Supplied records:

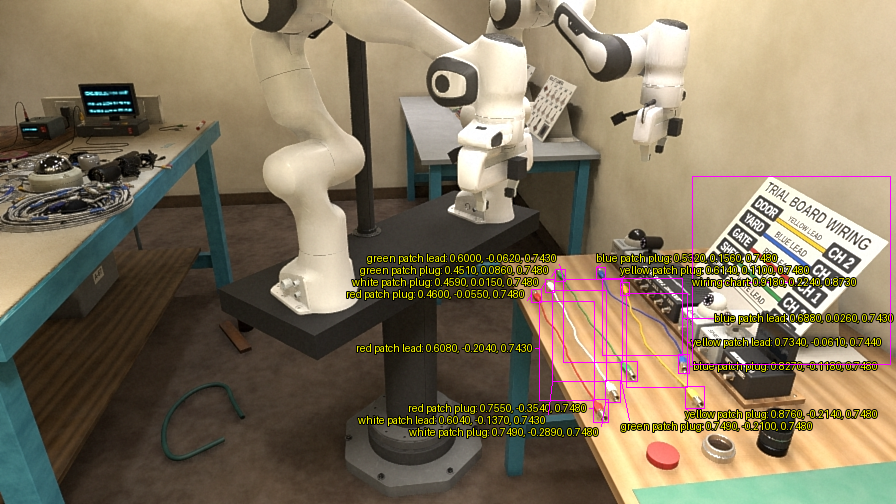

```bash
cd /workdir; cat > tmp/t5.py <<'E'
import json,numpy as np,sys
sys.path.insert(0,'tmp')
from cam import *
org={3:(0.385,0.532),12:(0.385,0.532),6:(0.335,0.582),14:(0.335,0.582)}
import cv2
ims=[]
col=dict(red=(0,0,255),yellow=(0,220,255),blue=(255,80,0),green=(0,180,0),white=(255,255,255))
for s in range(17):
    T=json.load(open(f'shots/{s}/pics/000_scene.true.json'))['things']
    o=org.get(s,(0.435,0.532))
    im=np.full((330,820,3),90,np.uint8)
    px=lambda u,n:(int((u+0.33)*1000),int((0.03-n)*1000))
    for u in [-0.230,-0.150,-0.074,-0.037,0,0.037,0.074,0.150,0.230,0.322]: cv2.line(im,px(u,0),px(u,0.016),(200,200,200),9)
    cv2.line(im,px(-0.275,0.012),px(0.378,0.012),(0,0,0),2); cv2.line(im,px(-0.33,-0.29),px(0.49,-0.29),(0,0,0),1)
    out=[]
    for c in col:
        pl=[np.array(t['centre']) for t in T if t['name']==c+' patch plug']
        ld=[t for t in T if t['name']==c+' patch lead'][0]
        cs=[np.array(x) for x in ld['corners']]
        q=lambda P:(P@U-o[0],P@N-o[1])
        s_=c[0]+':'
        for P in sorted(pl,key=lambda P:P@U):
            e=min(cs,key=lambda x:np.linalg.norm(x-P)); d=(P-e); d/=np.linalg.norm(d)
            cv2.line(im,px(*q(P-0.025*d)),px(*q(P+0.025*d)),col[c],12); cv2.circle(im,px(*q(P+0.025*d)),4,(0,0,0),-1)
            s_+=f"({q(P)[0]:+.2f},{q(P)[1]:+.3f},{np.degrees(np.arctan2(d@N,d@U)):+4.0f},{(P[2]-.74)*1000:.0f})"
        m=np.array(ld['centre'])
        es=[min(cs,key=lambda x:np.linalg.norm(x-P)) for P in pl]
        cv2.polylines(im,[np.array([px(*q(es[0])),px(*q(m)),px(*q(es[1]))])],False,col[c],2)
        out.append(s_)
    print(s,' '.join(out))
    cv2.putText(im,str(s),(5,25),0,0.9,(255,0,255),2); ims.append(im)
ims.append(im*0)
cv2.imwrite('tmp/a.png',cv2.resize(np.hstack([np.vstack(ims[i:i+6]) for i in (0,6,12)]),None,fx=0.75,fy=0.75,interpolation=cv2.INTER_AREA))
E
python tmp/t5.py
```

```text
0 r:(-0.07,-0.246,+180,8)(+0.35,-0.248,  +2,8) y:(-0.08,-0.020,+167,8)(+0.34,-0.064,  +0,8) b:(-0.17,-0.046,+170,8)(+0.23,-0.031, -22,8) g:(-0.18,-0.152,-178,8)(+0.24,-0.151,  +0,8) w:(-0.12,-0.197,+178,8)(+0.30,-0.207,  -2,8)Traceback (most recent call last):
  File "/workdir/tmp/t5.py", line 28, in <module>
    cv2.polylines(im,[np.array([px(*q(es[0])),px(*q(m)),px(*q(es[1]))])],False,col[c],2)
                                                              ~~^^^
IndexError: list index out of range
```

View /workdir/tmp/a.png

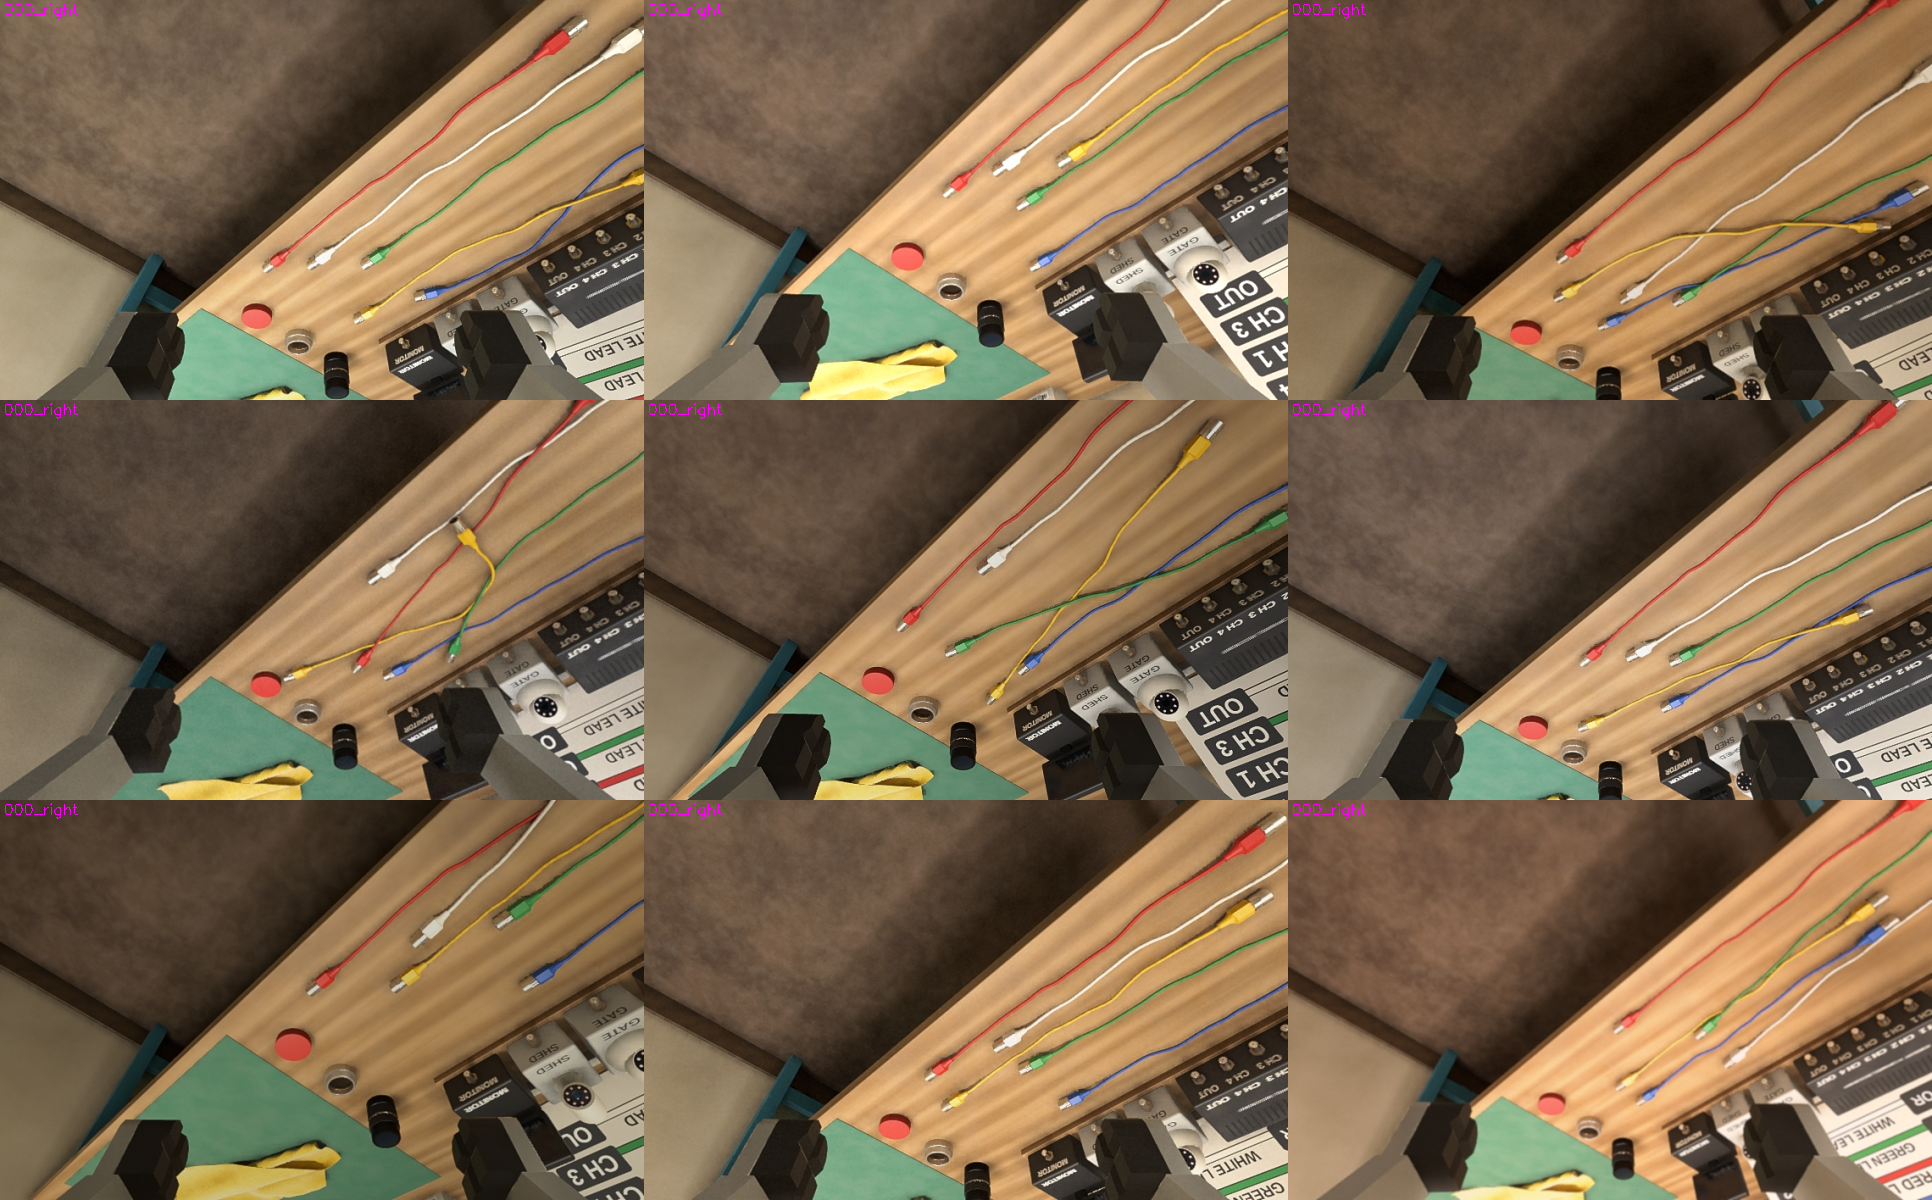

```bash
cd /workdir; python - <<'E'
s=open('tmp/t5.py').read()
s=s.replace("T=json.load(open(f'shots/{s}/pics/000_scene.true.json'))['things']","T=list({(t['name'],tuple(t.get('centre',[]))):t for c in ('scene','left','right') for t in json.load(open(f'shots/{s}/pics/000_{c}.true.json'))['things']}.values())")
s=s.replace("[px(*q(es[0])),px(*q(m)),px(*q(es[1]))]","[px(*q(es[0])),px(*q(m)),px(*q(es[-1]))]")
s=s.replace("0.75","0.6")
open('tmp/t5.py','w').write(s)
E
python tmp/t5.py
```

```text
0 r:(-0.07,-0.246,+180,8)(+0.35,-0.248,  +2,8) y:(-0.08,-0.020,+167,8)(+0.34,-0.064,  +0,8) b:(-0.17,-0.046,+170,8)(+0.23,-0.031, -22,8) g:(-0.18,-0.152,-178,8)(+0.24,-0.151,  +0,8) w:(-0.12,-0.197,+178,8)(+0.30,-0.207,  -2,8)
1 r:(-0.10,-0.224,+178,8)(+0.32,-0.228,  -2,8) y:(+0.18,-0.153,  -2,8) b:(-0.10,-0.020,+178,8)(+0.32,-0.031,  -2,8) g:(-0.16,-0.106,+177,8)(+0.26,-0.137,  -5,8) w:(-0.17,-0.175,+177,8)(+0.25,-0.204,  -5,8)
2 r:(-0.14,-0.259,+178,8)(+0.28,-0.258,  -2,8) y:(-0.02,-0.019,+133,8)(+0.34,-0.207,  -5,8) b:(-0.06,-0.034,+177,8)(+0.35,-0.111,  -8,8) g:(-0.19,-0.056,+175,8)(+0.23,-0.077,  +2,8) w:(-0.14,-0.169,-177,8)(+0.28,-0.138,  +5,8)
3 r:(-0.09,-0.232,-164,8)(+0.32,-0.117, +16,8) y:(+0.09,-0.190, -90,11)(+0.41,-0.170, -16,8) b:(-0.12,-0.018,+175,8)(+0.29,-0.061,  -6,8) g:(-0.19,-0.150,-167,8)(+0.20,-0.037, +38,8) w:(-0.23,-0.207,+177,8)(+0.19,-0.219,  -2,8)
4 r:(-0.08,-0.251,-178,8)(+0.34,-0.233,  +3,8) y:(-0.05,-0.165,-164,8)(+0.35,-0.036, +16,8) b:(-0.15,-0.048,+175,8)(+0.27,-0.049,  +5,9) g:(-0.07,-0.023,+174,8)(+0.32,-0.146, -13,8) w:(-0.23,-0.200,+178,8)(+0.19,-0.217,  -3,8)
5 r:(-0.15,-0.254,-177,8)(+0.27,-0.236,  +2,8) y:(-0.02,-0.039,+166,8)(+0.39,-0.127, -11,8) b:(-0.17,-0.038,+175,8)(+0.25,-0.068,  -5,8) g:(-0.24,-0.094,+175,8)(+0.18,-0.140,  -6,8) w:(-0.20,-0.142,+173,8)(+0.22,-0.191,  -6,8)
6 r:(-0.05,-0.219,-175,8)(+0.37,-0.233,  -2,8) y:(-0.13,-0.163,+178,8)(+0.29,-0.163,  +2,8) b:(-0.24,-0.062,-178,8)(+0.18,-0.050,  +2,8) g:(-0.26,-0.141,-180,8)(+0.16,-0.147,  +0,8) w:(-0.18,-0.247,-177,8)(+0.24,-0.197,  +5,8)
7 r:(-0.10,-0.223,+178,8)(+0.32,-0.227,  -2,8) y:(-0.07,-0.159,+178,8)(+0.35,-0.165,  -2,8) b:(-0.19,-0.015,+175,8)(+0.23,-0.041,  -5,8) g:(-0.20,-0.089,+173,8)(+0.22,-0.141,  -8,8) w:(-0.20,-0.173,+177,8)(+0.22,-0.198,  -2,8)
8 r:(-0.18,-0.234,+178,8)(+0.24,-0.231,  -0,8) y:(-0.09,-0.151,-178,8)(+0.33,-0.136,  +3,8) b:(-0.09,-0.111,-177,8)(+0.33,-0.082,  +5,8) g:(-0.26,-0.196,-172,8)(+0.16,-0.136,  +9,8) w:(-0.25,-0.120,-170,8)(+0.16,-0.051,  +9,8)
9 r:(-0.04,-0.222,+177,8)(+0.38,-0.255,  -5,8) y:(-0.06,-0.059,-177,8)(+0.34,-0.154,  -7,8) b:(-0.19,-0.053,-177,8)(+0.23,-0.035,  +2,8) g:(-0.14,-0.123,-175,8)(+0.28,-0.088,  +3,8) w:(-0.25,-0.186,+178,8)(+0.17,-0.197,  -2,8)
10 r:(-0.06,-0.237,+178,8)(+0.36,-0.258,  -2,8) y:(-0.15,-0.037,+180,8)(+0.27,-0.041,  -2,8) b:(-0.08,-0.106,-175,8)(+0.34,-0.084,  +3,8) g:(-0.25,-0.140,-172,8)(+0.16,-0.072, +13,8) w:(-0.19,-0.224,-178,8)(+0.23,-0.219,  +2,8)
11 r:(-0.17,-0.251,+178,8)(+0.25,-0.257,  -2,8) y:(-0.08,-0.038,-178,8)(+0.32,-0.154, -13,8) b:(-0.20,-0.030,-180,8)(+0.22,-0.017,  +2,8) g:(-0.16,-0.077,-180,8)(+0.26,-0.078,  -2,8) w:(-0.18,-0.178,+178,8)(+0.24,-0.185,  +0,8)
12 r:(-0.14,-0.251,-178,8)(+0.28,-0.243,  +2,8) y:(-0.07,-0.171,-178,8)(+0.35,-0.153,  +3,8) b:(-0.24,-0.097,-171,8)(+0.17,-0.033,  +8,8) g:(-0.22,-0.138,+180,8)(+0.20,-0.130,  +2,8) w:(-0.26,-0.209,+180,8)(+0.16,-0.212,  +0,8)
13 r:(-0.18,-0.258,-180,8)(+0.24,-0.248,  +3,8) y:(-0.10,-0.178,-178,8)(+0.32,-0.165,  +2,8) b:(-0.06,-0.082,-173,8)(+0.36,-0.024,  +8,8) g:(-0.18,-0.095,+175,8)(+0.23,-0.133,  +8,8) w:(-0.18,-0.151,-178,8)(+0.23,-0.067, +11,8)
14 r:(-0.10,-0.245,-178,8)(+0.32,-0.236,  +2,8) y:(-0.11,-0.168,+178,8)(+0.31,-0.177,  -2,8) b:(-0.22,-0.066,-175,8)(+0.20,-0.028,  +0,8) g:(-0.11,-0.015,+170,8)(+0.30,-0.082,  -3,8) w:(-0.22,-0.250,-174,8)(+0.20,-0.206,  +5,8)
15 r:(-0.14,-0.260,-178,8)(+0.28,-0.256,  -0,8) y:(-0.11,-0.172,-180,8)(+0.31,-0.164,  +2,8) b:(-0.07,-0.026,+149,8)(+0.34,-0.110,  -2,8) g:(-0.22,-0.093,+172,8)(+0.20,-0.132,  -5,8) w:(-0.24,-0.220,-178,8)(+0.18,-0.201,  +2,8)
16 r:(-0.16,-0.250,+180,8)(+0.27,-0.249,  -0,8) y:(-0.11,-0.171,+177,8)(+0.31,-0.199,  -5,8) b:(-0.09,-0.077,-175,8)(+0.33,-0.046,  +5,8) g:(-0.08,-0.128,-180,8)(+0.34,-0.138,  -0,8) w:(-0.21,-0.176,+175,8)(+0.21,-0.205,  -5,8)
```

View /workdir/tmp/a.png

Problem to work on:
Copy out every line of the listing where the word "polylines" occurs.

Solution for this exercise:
        cv2.polylines(im,[np.array([px(*q(es[0])),px(*q(m)),px(*q(es[1]))])],False,col[c],2)
    cv2.polylines(im,[np.array([px(*q(es[0])),px(*q(m)),px(*q(es[1]))])],False,col[c],2)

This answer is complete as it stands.